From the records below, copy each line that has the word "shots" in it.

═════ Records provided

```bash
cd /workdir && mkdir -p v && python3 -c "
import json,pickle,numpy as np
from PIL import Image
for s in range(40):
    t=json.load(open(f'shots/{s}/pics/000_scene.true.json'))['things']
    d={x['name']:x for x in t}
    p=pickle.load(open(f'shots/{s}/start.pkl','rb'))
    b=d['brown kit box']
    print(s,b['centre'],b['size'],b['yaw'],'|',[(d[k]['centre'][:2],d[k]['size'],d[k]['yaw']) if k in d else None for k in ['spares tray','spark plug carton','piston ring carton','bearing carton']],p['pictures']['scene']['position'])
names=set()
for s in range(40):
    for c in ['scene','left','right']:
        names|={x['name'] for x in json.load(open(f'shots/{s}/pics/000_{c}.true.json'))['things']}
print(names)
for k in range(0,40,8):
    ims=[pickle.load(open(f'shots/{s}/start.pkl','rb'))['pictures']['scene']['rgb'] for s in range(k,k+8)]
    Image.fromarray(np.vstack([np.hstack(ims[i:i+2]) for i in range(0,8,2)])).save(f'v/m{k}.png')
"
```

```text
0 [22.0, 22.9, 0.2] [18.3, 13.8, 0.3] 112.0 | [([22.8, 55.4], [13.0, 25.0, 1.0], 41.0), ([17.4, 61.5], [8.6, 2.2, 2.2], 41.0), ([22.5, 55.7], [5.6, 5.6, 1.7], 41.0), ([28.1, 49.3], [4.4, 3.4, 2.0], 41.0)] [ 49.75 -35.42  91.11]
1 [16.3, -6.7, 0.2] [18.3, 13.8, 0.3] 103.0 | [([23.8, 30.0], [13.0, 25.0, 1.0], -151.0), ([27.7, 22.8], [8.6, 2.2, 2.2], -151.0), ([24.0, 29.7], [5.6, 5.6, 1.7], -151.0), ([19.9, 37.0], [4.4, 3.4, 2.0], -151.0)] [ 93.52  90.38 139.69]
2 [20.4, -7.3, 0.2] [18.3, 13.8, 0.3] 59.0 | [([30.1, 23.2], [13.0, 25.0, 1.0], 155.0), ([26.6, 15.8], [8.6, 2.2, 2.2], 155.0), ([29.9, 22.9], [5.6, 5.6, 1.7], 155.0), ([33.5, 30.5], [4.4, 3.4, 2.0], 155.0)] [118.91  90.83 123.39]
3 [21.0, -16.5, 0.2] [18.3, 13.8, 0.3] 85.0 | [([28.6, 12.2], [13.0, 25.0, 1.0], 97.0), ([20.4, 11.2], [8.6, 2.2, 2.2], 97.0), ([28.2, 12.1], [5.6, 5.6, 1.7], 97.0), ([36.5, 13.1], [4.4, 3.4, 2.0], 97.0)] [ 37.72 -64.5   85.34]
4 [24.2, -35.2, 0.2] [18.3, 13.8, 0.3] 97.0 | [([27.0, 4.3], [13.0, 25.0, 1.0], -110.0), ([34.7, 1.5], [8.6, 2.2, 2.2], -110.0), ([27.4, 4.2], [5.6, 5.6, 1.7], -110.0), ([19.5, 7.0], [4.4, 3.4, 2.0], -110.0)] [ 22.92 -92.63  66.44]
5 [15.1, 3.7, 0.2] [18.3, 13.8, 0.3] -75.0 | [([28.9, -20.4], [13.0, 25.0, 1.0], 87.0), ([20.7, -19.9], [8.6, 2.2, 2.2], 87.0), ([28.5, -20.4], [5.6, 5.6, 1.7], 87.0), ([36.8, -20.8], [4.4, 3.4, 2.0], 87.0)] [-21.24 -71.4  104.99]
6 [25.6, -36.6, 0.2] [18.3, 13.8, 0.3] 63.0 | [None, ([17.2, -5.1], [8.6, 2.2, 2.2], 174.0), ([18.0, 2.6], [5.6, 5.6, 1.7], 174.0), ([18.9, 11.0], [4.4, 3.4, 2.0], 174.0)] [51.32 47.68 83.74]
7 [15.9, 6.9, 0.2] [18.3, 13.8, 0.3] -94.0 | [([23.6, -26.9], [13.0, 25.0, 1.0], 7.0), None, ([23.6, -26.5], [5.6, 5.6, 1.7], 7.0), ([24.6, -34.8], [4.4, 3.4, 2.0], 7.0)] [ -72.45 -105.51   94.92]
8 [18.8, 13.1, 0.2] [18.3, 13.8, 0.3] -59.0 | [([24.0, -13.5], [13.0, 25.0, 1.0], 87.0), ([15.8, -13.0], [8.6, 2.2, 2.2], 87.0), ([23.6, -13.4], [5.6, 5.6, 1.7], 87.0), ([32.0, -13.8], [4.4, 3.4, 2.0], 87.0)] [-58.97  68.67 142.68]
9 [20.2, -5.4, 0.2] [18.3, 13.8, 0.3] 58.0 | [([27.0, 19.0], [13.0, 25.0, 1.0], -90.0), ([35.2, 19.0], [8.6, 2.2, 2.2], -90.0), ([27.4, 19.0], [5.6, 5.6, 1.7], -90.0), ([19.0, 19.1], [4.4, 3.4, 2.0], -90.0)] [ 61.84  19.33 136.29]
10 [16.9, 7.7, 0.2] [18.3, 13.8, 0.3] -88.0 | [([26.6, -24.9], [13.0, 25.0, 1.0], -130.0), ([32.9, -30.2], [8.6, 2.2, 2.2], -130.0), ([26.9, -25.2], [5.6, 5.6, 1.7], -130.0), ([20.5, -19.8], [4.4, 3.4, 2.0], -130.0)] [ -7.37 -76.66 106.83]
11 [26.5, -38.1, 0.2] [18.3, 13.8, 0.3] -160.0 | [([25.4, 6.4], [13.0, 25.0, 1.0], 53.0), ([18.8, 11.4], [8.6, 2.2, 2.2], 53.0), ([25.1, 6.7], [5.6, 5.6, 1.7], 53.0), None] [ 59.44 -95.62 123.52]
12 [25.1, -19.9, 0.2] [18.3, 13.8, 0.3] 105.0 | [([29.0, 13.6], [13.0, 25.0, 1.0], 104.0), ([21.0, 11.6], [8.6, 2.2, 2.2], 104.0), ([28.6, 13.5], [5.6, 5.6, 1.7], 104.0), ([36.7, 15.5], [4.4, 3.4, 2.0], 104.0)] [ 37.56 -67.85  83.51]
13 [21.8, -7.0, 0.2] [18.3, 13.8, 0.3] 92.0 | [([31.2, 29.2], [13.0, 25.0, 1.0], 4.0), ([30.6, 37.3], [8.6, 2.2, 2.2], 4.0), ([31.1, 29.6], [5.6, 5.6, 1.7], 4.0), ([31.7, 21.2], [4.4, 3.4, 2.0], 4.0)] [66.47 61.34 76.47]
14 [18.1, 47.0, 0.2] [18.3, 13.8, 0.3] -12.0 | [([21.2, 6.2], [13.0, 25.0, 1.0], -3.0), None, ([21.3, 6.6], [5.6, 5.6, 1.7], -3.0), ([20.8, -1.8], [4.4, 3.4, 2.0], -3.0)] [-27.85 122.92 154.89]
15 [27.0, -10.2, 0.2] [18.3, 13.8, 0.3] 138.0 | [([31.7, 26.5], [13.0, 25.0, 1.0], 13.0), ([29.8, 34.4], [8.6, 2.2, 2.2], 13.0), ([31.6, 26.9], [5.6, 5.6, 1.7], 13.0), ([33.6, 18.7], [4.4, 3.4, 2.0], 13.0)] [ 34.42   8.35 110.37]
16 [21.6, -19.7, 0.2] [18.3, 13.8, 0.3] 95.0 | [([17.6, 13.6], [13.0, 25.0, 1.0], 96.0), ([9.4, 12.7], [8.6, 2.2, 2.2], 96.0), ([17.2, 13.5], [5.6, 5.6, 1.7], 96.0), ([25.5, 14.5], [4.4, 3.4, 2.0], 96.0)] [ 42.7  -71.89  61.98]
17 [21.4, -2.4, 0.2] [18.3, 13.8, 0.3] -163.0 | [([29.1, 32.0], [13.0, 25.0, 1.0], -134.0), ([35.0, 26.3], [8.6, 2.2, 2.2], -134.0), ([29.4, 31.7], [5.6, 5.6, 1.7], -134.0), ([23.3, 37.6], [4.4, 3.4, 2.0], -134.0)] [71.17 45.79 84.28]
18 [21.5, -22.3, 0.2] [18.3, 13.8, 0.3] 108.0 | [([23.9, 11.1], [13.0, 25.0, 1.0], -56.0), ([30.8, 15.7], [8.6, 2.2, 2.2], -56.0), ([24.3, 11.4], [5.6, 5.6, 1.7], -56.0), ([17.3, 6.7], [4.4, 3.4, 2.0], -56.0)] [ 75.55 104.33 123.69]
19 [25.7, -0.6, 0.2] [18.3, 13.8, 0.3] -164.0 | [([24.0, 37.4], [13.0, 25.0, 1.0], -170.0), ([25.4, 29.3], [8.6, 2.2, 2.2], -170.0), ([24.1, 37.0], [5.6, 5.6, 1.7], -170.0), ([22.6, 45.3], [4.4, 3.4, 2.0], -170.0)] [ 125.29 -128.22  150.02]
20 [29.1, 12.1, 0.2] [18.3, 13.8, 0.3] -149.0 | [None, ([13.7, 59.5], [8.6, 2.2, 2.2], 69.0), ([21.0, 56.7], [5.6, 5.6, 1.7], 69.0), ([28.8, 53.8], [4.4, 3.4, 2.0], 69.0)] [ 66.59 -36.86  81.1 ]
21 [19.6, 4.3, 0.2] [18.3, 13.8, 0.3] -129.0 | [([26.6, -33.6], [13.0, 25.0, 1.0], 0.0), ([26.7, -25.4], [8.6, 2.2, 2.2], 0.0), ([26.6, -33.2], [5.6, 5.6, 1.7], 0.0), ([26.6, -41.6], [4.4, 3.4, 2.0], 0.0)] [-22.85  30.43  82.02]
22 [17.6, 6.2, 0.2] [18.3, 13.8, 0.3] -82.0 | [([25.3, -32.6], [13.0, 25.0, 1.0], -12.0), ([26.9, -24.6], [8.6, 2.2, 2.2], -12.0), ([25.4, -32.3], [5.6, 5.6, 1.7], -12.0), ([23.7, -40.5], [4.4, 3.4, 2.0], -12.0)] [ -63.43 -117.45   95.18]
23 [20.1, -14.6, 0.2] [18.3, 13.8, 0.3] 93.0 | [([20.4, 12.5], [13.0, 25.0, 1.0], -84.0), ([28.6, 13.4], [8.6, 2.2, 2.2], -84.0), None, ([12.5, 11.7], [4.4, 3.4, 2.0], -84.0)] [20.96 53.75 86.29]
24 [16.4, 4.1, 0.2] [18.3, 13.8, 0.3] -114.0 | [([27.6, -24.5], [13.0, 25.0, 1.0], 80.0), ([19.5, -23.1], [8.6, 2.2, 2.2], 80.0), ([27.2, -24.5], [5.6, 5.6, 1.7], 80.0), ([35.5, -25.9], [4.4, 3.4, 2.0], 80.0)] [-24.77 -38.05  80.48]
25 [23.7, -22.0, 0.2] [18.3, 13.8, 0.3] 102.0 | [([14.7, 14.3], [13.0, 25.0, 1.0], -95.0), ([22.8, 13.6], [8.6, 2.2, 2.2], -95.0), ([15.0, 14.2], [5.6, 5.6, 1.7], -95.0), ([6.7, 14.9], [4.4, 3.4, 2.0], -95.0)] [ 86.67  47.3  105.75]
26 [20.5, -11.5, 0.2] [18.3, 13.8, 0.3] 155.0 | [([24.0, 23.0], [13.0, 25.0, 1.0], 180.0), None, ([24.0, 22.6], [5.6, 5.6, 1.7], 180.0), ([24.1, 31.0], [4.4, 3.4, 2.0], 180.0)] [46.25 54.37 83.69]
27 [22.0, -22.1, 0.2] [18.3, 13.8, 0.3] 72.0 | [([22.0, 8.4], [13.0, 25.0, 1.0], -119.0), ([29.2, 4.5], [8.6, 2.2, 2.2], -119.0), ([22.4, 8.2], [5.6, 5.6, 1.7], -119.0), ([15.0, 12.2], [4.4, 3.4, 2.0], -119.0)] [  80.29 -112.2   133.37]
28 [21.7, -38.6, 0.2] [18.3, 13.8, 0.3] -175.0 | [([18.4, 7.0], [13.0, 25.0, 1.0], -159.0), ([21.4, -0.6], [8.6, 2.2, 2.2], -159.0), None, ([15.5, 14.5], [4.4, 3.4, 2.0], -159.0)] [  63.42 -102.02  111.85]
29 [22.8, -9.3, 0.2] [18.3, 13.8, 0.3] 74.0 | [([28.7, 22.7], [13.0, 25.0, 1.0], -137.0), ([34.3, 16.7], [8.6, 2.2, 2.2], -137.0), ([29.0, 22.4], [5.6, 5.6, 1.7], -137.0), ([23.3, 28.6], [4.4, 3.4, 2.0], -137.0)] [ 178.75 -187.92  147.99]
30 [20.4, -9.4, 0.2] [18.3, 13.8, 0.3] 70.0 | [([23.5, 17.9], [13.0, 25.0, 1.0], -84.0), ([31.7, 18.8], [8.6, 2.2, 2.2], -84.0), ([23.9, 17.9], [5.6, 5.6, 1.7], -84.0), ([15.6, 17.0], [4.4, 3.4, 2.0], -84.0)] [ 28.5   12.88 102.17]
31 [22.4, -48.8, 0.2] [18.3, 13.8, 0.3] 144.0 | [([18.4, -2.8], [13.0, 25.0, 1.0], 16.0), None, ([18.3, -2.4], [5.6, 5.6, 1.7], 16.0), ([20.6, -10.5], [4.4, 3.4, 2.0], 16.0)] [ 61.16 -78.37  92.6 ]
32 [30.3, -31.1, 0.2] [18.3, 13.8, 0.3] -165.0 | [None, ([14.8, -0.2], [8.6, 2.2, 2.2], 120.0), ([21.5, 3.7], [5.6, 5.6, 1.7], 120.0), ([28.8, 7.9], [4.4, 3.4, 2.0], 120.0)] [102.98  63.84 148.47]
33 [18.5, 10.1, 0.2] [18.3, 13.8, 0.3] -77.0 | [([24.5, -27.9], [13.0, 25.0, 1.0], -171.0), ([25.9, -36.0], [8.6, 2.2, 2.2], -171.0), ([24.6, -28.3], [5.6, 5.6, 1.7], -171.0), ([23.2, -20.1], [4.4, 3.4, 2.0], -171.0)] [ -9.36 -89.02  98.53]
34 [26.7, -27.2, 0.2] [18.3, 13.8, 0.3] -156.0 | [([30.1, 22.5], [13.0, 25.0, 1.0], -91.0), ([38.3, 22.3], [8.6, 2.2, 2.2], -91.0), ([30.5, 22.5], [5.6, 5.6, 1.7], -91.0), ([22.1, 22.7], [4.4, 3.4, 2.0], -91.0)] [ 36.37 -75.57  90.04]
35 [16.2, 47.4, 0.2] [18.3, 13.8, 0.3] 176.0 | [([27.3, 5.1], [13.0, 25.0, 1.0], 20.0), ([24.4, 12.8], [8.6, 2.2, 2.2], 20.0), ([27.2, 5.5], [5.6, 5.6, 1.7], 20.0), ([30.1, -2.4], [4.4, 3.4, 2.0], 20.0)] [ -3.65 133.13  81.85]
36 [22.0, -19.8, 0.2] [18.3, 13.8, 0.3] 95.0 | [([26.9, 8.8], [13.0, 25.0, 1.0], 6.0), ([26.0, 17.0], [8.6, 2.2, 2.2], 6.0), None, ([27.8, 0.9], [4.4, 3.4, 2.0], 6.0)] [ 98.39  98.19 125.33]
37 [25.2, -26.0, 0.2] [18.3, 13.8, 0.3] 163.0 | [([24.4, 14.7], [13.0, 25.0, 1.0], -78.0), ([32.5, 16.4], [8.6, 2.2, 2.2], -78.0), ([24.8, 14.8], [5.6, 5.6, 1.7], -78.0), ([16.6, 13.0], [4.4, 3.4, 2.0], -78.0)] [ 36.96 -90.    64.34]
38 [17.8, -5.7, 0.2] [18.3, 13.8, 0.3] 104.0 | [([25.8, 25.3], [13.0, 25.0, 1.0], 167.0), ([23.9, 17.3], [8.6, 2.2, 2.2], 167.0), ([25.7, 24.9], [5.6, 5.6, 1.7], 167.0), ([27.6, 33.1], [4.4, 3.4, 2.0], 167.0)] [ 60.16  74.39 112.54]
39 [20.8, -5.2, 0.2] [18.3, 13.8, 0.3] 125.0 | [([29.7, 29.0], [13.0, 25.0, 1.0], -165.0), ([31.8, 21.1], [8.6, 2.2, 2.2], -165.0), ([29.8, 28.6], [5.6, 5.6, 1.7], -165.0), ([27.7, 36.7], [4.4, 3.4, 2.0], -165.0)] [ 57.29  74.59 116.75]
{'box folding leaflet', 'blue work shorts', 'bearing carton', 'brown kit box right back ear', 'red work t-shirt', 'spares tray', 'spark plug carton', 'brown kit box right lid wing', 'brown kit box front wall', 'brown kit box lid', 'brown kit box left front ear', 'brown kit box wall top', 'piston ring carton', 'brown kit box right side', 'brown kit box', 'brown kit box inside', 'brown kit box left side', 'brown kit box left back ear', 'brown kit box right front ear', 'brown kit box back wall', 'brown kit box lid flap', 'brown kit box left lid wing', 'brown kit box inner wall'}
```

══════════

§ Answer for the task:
    t=json.load(open(f'shots/{s}/pics/000_scene.true.json'))['things']
    p=pickle.load(open(f'shots/{s}/start.pkl','rb'))
        names|={x['name'] for x in json.load(open(f'shots/{s}/pics/000_{c}.true.json'))['things']}
    ims=[pickle.load(open(f'shots/{s}/start.pkl','rb'))['pictures']['scene']['rgb'] for s in range(k,k+8)]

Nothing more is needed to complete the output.